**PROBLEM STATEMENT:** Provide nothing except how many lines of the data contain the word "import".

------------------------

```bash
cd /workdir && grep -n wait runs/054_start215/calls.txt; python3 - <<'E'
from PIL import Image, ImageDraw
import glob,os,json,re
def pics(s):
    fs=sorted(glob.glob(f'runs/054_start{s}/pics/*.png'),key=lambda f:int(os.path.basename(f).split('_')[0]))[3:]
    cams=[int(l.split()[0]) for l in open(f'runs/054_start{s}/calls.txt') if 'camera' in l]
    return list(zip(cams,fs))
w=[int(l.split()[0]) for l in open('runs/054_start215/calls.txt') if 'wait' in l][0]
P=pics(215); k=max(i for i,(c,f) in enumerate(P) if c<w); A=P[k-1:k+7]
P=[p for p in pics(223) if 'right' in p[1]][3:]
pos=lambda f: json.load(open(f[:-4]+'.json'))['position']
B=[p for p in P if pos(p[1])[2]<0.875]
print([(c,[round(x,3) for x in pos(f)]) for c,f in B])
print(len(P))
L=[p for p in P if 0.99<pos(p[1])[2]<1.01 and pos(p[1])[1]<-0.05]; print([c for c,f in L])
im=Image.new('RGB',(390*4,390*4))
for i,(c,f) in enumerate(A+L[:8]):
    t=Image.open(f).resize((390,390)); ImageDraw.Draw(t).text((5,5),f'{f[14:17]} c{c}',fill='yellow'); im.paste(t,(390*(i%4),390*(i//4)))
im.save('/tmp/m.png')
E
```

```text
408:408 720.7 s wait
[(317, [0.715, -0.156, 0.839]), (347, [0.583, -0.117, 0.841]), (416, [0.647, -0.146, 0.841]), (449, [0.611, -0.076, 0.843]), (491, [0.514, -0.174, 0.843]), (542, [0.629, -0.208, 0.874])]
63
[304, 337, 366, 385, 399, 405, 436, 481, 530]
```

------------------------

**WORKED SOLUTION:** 2